Mon oncle s’éloignait sans répondre, et peut-être il pleurait, mais ma grand’mère l’arrêta par le pan de son habit.

— Cours donc à ton rendez-vous de meurtre, bête féroce ! s’écria-t-elle, ne fais pas attendre M. de Pont-Cassé ; peut-être l’honneur exigera-t-il que tu partes sans embrasser ta sœur ; mais prends du moins cette relique que le cousin Guillaumot m’a prêtée, peut-être te préservera-t-elle des dangers où tu vas te jeter si étourdiment.

Mon oncle jeta la relique dans sa poche et s’esquiva.

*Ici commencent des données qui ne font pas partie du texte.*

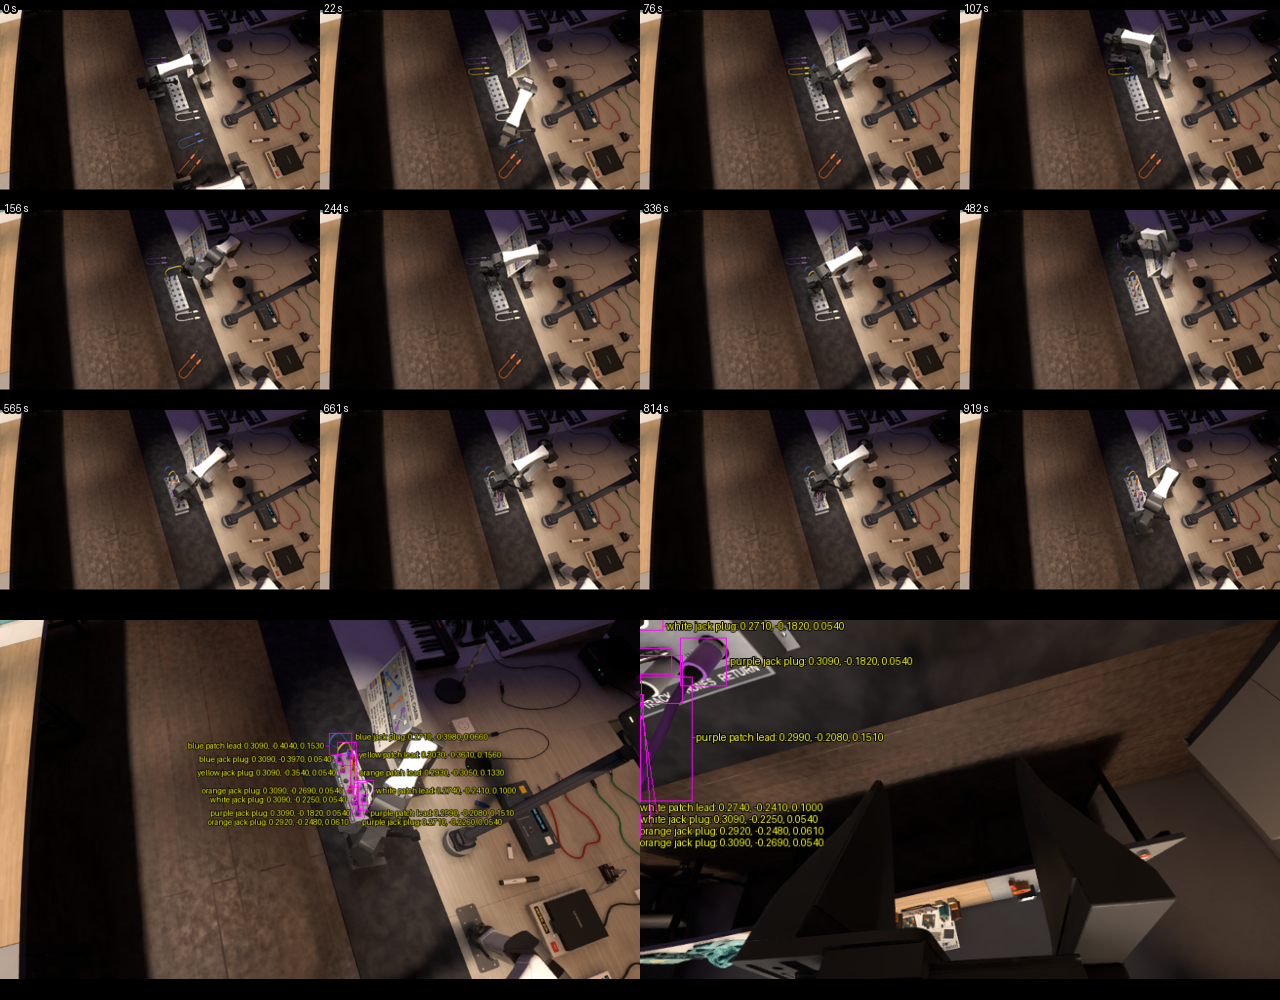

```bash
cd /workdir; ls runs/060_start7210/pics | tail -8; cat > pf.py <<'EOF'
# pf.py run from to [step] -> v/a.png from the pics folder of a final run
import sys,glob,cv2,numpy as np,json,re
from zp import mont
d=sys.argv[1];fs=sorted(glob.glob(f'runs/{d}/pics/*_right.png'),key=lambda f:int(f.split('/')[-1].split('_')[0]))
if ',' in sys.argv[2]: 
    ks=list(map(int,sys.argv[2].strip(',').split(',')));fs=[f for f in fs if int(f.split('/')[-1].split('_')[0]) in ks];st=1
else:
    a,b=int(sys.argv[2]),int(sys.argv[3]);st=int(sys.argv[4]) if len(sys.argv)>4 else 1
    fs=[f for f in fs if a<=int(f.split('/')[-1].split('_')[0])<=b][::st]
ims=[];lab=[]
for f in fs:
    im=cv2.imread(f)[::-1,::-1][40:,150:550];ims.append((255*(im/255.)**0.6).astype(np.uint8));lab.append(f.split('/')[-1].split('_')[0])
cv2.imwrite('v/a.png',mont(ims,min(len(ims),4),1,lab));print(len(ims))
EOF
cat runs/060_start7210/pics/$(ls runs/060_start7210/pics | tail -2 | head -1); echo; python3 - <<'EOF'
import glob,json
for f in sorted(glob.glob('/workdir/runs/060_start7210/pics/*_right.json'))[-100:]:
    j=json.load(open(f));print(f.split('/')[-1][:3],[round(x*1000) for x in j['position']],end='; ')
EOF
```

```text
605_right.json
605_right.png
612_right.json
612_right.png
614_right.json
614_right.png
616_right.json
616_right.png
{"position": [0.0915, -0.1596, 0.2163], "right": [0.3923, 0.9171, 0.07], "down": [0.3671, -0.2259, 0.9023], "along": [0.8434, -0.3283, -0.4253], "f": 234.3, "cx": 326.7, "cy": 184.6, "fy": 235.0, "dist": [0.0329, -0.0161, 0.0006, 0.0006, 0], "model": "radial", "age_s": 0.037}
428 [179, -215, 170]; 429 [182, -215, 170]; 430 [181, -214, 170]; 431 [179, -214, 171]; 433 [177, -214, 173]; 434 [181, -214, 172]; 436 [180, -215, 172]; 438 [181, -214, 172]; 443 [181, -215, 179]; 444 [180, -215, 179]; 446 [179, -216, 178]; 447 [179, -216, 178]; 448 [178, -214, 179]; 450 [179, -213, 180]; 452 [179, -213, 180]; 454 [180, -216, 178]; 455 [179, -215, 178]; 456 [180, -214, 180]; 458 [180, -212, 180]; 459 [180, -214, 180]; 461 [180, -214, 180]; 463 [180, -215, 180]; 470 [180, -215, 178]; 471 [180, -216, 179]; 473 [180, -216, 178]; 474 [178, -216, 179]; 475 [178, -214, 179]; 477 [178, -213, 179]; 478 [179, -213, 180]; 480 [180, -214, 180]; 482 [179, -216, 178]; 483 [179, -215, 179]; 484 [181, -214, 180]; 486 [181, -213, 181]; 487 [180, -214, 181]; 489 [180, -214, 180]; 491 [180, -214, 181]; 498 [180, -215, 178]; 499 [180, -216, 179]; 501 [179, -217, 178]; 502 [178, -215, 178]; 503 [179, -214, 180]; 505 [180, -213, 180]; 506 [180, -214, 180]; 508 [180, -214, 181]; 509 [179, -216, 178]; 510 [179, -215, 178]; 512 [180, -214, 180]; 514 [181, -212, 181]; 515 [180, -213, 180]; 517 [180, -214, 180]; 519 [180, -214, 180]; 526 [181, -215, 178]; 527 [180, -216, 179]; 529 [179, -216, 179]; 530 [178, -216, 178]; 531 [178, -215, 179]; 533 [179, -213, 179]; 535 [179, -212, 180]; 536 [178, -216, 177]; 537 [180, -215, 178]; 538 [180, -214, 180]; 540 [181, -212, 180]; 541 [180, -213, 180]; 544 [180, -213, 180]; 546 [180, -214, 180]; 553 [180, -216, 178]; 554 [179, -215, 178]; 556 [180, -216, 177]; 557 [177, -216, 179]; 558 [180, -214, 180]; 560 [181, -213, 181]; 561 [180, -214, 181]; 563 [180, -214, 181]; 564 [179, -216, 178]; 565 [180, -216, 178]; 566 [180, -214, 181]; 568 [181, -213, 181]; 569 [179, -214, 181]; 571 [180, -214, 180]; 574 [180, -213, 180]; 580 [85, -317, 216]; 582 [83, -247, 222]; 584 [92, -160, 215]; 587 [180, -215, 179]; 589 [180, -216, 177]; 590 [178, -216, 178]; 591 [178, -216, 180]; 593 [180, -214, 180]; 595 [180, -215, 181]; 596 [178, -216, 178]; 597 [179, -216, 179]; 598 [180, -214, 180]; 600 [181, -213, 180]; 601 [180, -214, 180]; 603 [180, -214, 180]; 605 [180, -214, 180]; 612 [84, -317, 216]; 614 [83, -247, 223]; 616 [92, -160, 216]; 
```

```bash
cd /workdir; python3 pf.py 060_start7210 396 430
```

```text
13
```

Il courut éveiller M. Minxit à son auberge. Ils prirent en passant Page et Arthus et s’en allèrent déjeuner dans un cabaret à l’extrémité de Beuvron. Mon oncle, s’il devait succomber, ne voulait pas s’en aller l’estomac vide. Il disait qu’une âme qui arrivait entre deux vins au tribunal de Dieu a plus de hardiesse et plaide bien mieux sa cause qu’une pauvre âme qui est pleine de tisane et d’eau sucrée. Le sergent assistait au déjeuner ; lorsqu’on fut au dessert, mon oncle le pria d’aller à la Croix-des-Michelins porter une table, une boîte et deux chaises dont il avait besoin pour son duel, et d’y allumer un grand feu avec les échalas de la vigne voisine ; puis il demanda du café.

M. de Pont-Cassé et son ami ne tardèrent pas d’arriver.

Le sergent leur fit de son mieux les honneurs du bivouac.

— Messieurs, dit-il, donnez-vous la peine de vous asseoir, et chauffez-vous. M. Rathery vous prie de l’excuser s’il vous fait un peu attendre, mais il est à déjeuner avec ses témoins, et dans quelques minutes il sera à votre disposition.